Localized Immunotherapy
Other participants agree that immunotherapies have not worked optimally to date.
“We’re able to give people vaccines, but the problem is that the melanoma is smarter than our immunotherapies,” says panelist Benjamin Negin, M.D, a medical resident at Beth Israel Deaconness Hospital in Boston.
Dr. Negin and his colleagues performed a retrospective analysis of 37 adult melanoma patients from Beth Israel Deaconness Hospital, which has a lymph node bank. Using flow cytometry, they examined a marker called the T-cell receptor data subunit, which Dr. Negin calls “the business end of the T-cell.”

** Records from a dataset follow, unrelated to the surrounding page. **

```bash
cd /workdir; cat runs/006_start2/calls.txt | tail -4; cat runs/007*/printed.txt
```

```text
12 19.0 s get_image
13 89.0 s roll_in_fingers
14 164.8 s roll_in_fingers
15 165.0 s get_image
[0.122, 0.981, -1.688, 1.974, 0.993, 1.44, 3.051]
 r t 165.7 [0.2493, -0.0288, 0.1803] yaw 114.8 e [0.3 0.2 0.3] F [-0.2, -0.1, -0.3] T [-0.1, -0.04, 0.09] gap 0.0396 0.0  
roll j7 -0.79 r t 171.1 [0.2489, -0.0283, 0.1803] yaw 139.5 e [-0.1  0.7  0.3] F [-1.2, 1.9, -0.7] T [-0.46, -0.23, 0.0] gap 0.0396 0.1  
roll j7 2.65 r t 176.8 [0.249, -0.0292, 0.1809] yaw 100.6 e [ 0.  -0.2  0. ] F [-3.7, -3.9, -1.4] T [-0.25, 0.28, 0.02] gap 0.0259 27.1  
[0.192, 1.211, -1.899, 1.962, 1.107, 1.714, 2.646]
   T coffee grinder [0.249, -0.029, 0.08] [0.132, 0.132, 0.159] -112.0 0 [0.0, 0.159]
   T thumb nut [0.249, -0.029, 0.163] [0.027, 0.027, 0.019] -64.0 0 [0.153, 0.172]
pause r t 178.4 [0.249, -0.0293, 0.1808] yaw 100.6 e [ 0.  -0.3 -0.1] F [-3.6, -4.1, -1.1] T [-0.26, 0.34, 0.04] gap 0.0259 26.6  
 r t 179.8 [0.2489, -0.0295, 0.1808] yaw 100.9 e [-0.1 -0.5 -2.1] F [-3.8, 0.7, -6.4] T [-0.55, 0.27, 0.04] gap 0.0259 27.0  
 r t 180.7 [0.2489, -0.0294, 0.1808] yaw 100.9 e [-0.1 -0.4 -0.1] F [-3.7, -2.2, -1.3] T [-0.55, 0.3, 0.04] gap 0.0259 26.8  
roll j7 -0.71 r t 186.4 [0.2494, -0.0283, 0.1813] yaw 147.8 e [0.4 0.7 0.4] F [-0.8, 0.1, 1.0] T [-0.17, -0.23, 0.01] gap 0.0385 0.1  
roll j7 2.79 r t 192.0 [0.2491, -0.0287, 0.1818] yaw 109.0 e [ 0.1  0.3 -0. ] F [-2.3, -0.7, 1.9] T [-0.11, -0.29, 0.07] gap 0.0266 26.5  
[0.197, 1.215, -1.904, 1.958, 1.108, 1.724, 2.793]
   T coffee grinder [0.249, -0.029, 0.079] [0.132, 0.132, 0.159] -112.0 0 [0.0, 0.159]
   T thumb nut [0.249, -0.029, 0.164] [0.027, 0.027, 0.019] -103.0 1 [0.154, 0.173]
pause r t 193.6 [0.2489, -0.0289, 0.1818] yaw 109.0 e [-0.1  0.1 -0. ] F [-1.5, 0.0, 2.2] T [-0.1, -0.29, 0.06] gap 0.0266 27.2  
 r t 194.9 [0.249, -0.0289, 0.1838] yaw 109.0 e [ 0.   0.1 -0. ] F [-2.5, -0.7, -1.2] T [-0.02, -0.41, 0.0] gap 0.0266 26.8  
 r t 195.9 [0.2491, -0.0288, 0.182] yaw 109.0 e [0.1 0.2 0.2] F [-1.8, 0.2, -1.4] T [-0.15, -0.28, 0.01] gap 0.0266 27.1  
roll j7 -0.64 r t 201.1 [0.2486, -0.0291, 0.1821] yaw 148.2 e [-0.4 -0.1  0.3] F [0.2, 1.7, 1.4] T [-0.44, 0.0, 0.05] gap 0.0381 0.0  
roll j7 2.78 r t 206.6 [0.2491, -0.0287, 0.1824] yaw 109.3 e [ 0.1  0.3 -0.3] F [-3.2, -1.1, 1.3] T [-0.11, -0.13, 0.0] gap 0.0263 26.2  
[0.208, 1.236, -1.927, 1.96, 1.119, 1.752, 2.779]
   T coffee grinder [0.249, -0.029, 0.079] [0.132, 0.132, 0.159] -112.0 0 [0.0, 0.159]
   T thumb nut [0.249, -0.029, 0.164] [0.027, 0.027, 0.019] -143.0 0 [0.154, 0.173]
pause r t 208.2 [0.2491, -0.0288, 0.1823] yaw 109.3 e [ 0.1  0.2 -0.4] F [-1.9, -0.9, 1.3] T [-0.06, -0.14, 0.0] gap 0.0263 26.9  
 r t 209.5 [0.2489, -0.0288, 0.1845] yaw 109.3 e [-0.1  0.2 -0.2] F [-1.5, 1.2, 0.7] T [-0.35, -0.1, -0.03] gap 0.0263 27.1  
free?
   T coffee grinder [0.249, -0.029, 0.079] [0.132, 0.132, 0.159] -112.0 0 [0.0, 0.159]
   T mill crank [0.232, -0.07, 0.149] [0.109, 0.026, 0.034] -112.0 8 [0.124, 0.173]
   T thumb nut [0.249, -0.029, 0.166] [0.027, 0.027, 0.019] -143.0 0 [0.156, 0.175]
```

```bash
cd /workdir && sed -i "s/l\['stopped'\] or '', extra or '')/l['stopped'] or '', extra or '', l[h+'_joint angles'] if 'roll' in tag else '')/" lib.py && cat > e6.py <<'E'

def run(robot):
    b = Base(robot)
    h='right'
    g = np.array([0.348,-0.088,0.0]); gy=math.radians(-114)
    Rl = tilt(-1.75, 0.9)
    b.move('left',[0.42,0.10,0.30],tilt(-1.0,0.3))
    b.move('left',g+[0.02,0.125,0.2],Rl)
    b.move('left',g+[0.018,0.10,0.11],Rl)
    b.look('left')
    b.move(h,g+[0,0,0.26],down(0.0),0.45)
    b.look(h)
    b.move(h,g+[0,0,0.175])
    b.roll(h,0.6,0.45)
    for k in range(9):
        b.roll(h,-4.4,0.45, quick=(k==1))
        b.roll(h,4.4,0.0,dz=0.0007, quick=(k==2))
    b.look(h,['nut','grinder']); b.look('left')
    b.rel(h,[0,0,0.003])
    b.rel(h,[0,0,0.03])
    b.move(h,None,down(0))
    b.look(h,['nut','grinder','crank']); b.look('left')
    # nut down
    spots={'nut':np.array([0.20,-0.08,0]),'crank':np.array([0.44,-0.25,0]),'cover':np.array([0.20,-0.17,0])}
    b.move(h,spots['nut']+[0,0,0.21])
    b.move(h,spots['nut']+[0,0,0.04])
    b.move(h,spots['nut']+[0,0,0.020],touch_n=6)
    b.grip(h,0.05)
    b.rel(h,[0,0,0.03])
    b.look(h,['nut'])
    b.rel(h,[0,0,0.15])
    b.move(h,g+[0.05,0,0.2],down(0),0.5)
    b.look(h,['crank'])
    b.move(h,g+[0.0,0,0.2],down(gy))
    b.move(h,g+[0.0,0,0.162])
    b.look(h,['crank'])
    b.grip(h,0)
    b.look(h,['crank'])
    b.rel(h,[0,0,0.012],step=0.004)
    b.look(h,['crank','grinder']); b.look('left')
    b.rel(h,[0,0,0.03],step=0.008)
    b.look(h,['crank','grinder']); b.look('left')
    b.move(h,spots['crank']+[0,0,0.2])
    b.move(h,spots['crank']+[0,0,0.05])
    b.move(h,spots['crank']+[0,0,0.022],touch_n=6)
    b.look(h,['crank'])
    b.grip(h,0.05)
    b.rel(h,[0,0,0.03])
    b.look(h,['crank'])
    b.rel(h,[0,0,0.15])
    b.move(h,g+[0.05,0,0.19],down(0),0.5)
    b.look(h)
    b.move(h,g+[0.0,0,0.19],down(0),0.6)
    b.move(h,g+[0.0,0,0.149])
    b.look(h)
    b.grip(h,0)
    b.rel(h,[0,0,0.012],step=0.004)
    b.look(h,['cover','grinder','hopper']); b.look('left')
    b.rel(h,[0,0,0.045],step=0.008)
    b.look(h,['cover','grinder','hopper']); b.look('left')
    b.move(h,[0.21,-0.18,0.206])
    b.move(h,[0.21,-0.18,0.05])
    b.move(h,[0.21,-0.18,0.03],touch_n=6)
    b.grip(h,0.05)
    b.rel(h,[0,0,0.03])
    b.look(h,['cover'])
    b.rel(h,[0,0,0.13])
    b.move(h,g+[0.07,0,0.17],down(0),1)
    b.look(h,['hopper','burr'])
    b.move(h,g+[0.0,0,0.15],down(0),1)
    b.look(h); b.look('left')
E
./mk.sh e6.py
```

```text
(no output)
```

“This marker has the highest turnover, so it’s theoretically the first one to go down if the immune system goes down.”
The study reviewed data from the 37 patients organized into two categories: those who had undergone an excisional biopsy (leaving no tumor left on the skin) and those with a shaved biopsy (which still had some primary tumor left over), Dr. Negin explains. The group of lymph nodes that were downstream from the melanoma had statistically greater immunosuppression compared to those that were not downstream from remaining melanoma.
“The primary tumor is able to suppress the lymph node basin without actually being in the basin. That’s part of what causes the melanoma to spread,” he explains, adding that the average T-cell expression in patients with no melanoma upstream was about 85%, while the average expression in patients without tumor upstream was 70%. For patients with macroscopical involvement (where the tumor is visible), the expression was around 56%, he reports.
According to Dr. Negin, the discovery points to another possible way to improve the performance of melanoma vaccines: immunotherapy. “We could give that patient localized immunotherapy, applied directly to the affected area. When you give systemic immunotherapy, people get very sick; side effects are so nasty, people could die from them. A patient could get an injection in the arm instead of an infusion,” he asserts.
Differences in Genetic Expression
Dr. Gajewski maintains the relevance of a relatively small set of genes in determining patient response to melanoma vaccines or other immunotherapy. “We think we know what the genes are,” he says, noting that there are about seven controlling genes. “That has to be validated in a prospective study; but if true, we could at least exclude patients who have no chance of responding to a vaccine.”
Given the sheer volume of gene therapy trials and immunotherapy experiments, future developments appear likely. “Almost every center has its own favorite vaccination approach,” says Dr. Gajewski. “At any one time around the United States, there are dozens of different vaccine trials, with probably a couple dozen people in each trial. I’m sure there are hundreds of patients enrolled in vaccine trials, and if you expand the consideration to other immunotherapeutic interventions, there are probably thousands,” he concludes.